Forum Moderators: Robert Charlton & goodroi
DS: Talking about Panda, says that he’s getting a ton of emails from people who say that scraper sites are now outranking them after Panda.
MC: A guy on my team working on that issue. A change has been approved that should help with that issue. We’re continuing to iterate on Panda. The algorithm change originated in search quality, not the web spam team.
....
DS: Has it changed enough that some people have recovered? Or is it too soon?
MC: The general rule is to push stuff out and then find additional signals to help differentiate on the spectrum. We haven’t done any pushes that would directly pull things back. We have recomputed data that might have impacted some sites. There’s one change that might affect sites and pull things back.
DS: You guys made this post with 22 questions, but it sounds like you’re saying even if you’ve done that, it wouldn’t have helped yet?
MC: It could help as we recompute data. Matt goes on to say that Panda 2.2 has been approved but hasn’t rolled out yet.
DS: Reads an audience question – is site usability being considered as more of a factor?
MC: Panda isn’t directly targeted at usability, but it’s a key part of making a site that people like. Pay attention to it because it’s a good practice, not because Google says so.
"Suppose two blocks of ads caused your site to tip the scale to PandaLand"
I was at the Oxford Adsense road show and on the question about adds and the Panda update, the answer was that add placement has nothing to do with the recent update as long as the page is user friendly and has original content, not just a few words and a bunch of adds.
Time for some folks to come back down to earth...
Google's ads are discreet ..they are not "in your face"..they are not the first thing that hits you or "users" when you or "users" go to Google search page ( there are no ads on it ) ..and they are not the thing that hits you or "users" most about the serps returned for any search..
The past few days I'm hearing more reports of recovery and near recovery from sites that put in a lot of work. So what's been the delay in processing the changes?
Site 1: Came back from penalty June 6. Disappeared next day. Came back today.
Site 2 and 3: Came back from penalty June 7. Disappeared today.
Site 4: Never came back
Site 1: Disappeared today
Site 2 and 3: Came back today
Site 4: Still nowhere to be found
my site bombed on the 6th of june...
came back on the 11th and got the most traffic I've ever had for 2 days...
and then bombed back out the top 500 again today
Yes, publishers should not overdo it. But yes, users should compromise as well
Which is why I made the point that website owners need to compromise.
I replied to this with "Which is why I made the point that website owners need to compromise.

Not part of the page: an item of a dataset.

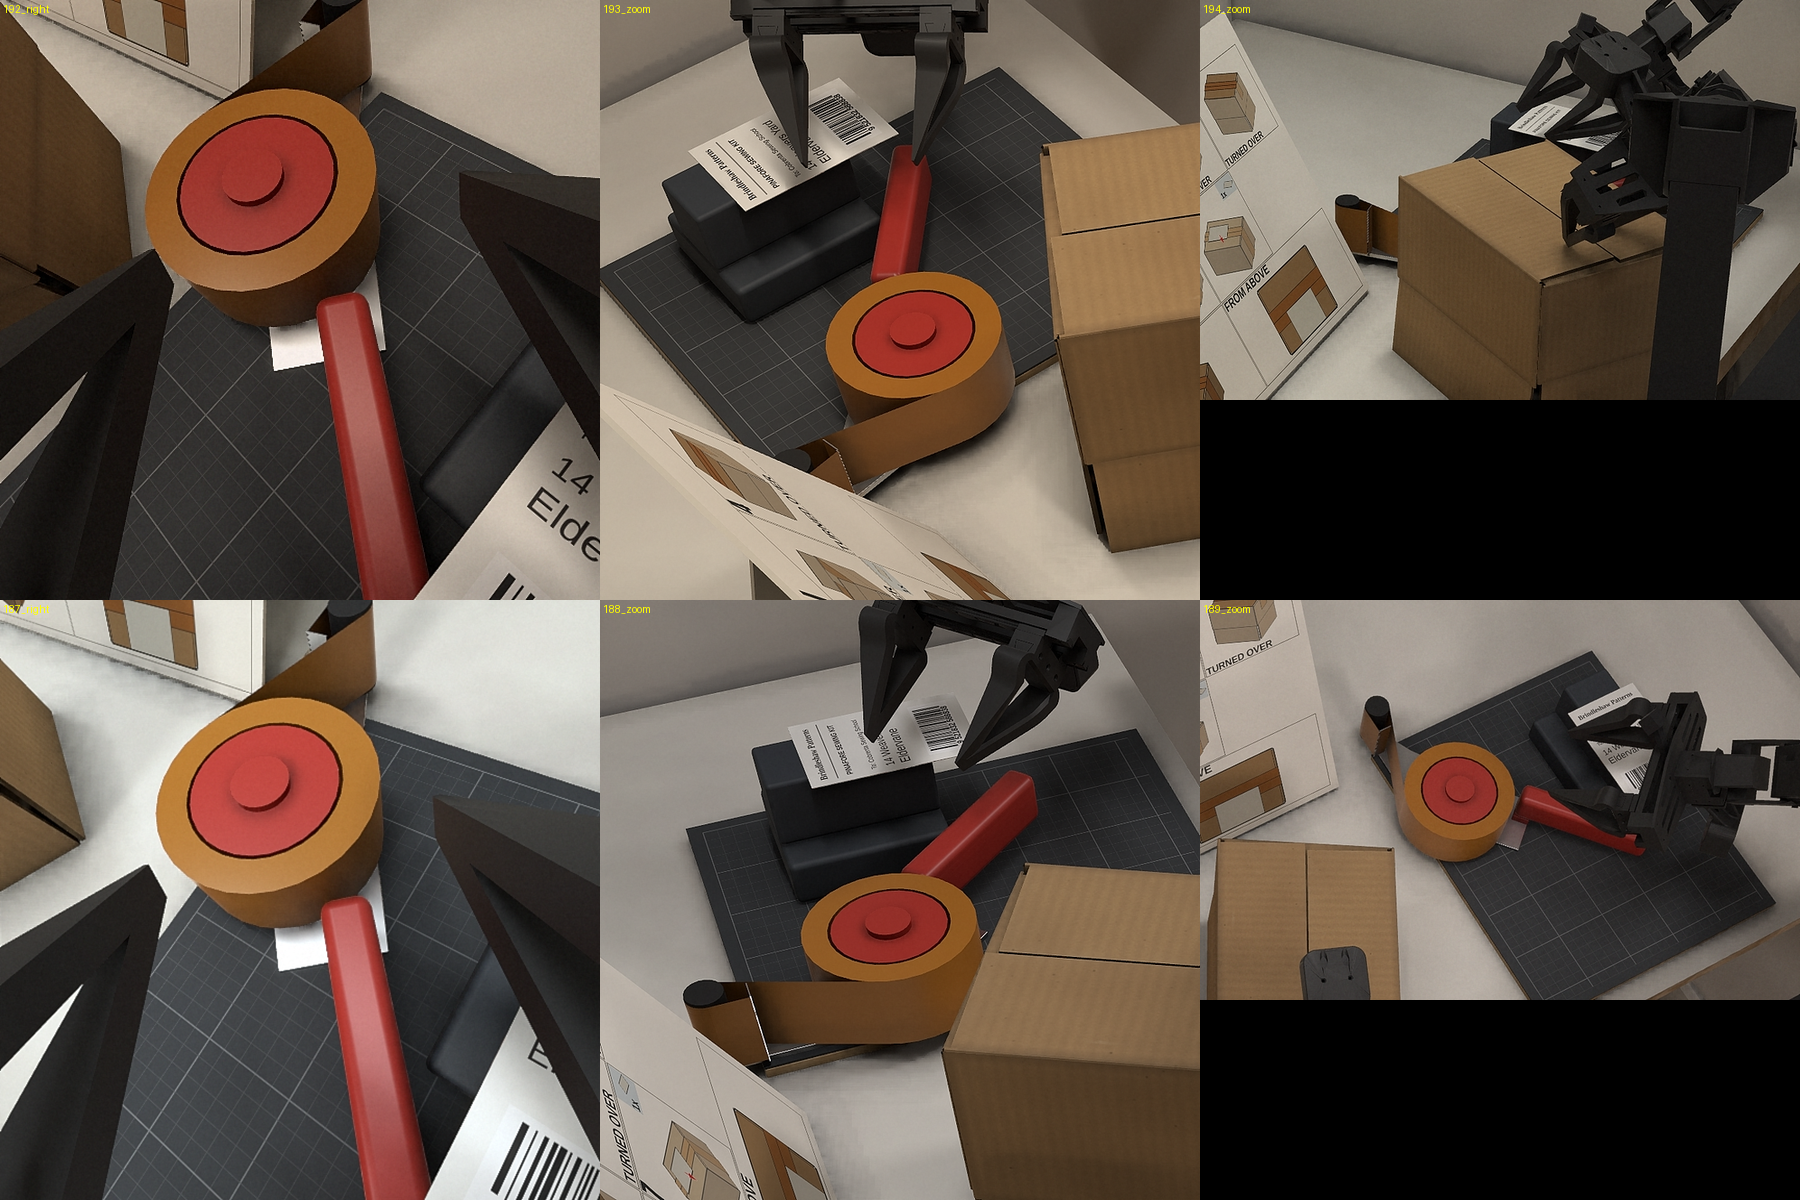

I should have added, however, that indeed, Google's ads at the very top of the SERPs before any of the listings are in fact in your face. They place their ads above the fold, above the content. So really...I can't imagine anything more in your face than that, short of a popup.
Donna is right and I've said that myself before.
Look at Google's page, and then look at your own page.
More often than not, Google's ads are up in your face more than webmasters' ads.
[edited by: Leosghost at 2:09 pm (utc) on Jun 14, 2011]
More often than not, Google's ads are up in your face more than webmasters' ads.
Alyssa, some of those those sites mentioned in the Warrior Forum are the type that Google loves to outright ban or give a -50 penalty. But they have dozens and dozens of sites so they play their odds. I'd be surprised if Google let most of them out.
My unique content sites are nowhere to be seen. They went from top rankings to page 100+ or no ranking at all.
My sites with scraped content? All three of them improved, one even took #1.
a good time to run a copyscape check and see if you can weed out any duplicate content.
That means Panda is hunting for business plans that are essentially parasitic and feeding off the Google SERPs in some fashion or other. It's important to bump any "cleverness" up against that reality check.